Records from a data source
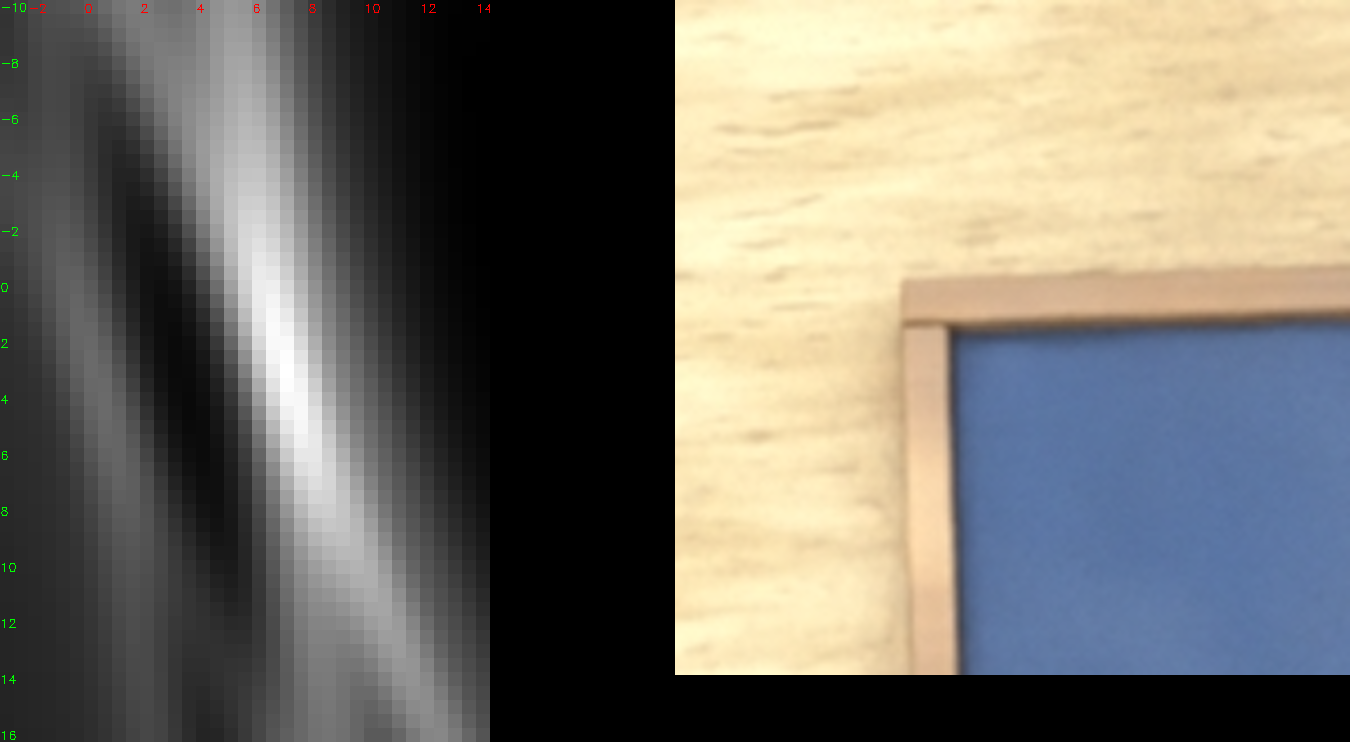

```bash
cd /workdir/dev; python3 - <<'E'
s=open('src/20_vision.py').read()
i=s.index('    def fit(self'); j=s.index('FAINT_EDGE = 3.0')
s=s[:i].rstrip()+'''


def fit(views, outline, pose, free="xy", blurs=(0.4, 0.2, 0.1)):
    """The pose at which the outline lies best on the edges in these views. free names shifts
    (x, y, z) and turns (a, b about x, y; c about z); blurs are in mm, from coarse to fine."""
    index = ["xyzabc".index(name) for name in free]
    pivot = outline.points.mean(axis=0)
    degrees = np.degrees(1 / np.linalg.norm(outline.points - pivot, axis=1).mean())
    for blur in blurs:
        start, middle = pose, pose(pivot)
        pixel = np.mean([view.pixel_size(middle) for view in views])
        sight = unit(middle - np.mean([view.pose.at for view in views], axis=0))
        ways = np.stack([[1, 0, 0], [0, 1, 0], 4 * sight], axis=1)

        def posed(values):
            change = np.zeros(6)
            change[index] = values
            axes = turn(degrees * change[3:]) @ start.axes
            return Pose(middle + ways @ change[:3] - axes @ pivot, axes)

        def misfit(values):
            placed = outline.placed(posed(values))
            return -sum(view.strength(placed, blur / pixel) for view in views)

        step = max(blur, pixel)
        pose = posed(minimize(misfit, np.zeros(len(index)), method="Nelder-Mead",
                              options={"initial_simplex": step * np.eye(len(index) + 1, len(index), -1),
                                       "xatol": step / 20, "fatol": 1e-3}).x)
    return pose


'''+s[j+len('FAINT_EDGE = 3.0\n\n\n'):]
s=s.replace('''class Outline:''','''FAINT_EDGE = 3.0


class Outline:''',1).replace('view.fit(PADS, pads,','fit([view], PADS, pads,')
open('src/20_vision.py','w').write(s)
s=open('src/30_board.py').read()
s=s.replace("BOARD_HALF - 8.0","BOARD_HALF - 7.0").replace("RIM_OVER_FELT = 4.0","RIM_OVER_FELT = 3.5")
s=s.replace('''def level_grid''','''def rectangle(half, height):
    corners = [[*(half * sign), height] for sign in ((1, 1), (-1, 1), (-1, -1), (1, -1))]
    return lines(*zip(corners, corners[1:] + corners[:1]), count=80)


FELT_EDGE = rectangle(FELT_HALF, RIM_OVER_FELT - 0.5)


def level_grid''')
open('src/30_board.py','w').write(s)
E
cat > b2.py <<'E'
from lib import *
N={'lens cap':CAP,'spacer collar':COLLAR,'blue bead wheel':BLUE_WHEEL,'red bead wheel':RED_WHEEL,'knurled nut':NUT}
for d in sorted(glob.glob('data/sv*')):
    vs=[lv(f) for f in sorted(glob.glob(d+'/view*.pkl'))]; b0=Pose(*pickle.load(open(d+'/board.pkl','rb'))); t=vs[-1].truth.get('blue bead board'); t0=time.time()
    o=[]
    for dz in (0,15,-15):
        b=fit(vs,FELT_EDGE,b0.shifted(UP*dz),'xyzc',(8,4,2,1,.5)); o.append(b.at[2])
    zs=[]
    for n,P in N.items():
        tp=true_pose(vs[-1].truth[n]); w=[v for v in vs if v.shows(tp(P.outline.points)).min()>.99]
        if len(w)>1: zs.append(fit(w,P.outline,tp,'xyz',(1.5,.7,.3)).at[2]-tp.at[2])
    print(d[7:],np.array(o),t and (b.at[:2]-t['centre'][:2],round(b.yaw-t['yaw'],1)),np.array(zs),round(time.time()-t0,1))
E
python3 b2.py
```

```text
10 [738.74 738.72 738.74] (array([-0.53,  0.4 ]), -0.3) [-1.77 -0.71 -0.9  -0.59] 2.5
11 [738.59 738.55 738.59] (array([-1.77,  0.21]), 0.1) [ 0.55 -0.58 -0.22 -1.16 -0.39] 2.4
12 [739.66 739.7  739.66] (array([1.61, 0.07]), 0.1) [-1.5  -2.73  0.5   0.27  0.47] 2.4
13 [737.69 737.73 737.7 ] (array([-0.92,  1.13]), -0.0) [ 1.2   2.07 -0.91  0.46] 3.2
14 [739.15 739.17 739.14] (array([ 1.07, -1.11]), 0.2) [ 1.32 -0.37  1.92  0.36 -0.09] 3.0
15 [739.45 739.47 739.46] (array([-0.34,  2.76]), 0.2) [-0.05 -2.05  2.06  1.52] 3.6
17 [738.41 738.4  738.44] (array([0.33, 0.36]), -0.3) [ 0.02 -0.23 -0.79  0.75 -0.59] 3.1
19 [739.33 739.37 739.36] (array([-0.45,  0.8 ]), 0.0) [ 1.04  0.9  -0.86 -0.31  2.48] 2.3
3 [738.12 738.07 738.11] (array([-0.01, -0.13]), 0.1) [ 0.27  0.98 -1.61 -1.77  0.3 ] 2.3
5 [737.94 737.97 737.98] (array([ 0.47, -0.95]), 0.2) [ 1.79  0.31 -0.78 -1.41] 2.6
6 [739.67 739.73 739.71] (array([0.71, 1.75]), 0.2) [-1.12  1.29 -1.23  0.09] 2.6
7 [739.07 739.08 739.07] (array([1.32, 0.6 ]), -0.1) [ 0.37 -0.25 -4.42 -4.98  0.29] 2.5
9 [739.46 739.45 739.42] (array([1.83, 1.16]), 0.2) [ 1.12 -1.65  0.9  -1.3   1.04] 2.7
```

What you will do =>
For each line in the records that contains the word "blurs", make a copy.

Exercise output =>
def fit(views, outline, pose, free="xy", blurs=(0.4, 0.2, 0.1)):
    (x, y, z) and turns (a, b about x, y; c about z); blurs are in mm, from coarse to fine."""
    for blur in blurs:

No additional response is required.